If we assume that most, but not all, stars are the same between A and B, we filter outlier distances in each iteration before fitting using Median Absolute Deviation (MAD), a robust statistic. Given by

MAD=median(|D_i - median(D)|),

where D is the distance array, we can remove all outliers in each step, letting the ICP converge on a set of stars that exists in both frames A and B, leading to a far better fit than if all stars were included.

The figure below shows the same image as above (1.2), but where the same points have been fitted to the coordinates of the stars in the middle-most frame (30), superimposed onto the raw image.

It was observed that the fit is gradually worse closer to the edges, introducing a drift of a few pixels. This is likely the lens warping slightly at the edges, a common artifact.

3 Coordinate Transform

We now got the individual transformation matrices per frame, and simple matrix multiplication can be utilized to find the new coordinates [x', y'] for each original pixel [x, y] as a linear transformation. Pixels that fall outside the original frame matrix shape are discarded, and vacant cells are left empty.

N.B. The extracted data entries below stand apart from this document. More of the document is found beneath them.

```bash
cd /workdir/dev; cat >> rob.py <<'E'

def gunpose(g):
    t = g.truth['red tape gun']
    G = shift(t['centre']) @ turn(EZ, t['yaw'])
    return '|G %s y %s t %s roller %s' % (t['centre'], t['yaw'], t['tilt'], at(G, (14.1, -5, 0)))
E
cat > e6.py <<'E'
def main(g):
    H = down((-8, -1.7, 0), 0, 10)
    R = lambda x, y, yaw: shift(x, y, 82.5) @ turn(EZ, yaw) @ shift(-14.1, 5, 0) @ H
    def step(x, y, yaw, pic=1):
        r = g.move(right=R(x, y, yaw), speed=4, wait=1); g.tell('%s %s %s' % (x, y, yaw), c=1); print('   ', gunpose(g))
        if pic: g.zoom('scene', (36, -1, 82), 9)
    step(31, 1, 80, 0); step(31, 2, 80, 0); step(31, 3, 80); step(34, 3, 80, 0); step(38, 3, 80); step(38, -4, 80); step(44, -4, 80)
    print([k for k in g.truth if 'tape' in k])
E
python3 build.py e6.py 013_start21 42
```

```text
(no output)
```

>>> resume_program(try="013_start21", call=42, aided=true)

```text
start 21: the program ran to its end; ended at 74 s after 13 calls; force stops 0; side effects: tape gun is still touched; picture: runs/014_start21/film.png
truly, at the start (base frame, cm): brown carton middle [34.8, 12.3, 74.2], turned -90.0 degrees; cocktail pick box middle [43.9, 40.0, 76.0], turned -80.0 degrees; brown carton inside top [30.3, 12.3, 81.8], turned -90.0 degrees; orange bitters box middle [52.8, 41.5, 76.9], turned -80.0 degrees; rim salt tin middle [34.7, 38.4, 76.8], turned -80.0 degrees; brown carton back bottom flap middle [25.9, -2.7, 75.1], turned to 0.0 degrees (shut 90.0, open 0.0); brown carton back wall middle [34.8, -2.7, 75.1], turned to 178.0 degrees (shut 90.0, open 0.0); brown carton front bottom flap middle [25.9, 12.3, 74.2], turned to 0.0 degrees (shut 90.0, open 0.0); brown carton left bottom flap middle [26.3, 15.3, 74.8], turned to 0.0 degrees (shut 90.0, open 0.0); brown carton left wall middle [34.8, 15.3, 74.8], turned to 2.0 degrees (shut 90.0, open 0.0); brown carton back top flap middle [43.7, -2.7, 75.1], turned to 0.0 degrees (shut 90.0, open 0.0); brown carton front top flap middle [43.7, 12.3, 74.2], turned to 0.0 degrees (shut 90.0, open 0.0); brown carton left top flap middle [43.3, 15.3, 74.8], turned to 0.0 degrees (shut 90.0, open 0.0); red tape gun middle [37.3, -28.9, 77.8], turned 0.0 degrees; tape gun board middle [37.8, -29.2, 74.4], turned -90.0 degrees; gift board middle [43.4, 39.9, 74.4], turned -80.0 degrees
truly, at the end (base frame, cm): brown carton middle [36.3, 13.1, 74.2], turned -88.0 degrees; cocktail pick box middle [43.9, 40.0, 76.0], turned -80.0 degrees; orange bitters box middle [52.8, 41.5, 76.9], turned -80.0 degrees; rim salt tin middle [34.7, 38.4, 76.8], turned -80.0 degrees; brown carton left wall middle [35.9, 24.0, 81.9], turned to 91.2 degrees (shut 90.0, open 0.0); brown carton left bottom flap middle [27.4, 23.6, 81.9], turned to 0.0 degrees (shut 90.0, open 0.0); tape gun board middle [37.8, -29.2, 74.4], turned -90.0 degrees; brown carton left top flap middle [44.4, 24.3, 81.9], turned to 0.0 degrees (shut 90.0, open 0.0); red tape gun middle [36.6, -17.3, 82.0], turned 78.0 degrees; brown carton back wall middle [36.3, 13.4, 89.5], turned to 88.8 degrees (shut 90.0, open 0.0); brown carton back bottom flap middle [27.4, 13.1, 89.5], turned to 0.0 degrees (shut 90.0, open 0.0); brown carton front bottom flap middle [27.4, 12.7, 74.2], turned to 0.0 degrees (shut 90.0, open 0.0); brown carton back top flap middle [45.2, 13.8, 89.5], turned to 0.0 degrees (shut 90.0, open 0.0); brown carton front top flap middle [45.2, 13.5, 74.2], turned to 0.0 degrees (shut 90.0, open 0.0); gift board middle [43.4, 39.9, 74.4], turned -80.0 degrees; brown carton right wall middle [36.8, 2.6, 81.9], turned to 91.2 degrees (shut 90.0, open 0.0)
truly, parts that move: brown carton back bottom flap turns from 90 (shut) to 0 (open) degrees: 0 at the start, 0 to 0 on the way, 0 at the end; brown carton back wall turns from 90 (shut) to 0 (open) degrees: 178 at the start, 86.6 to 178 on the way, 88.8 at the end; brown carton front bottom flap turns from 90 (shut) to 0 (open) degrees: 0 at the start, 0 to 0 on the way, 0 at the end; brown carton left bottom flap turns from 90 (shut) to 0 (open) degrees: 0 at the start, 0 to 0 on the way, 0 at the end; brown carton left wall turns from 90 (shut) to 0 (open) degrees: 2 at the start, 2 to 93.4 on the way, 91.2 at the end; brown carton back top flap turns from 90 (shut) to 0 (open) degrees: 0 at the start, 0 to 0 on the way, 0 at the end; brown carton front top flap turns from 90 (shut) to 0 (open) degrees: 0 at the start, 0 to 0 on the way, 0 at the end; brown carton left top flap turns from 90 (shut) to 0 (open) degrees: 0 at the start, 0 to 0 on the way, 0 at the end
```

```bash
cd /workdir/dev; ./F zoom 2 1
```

Below is a visualization of the transformation. Stars are detected (orange dots) in the raw image, then fitted the reference stars (green dots) using ICP. The output transform is represented by the blue lines. Applying the same transform to each pixel in the raw image gives us the result shown to the right.

Stacking

Once all 70 frames have been aligned they can be combined to draw out faint signals and suppress noise. I've implemented Kappa-Sigma Clipping, a simple but reliable stacking algorithm that for each iteration rejects information per pixel that falls outside the range

μ∓σκ,

where μ is the average, σ the standard deviation, and κ a multiplier.

Result

This project was a treat to work on, and I'm quite happy with the results. Without patting myself too hard on the back, my DIY stacking implementation turned out much better than I anticipated. I can actually use this.

The figure below compares a crop of frame 30 (left) to all 70 frames stacked (right) by the implementation described in this project. All three (RGB) channels have been aligned. The white areas seen on the right are expected edge effects from the transformation.

Below is the same comparison, but zoomed in to highlight the difference in SNR. Faint stars that are effectively invisible in a single frame can clearly be seen in the stacked result.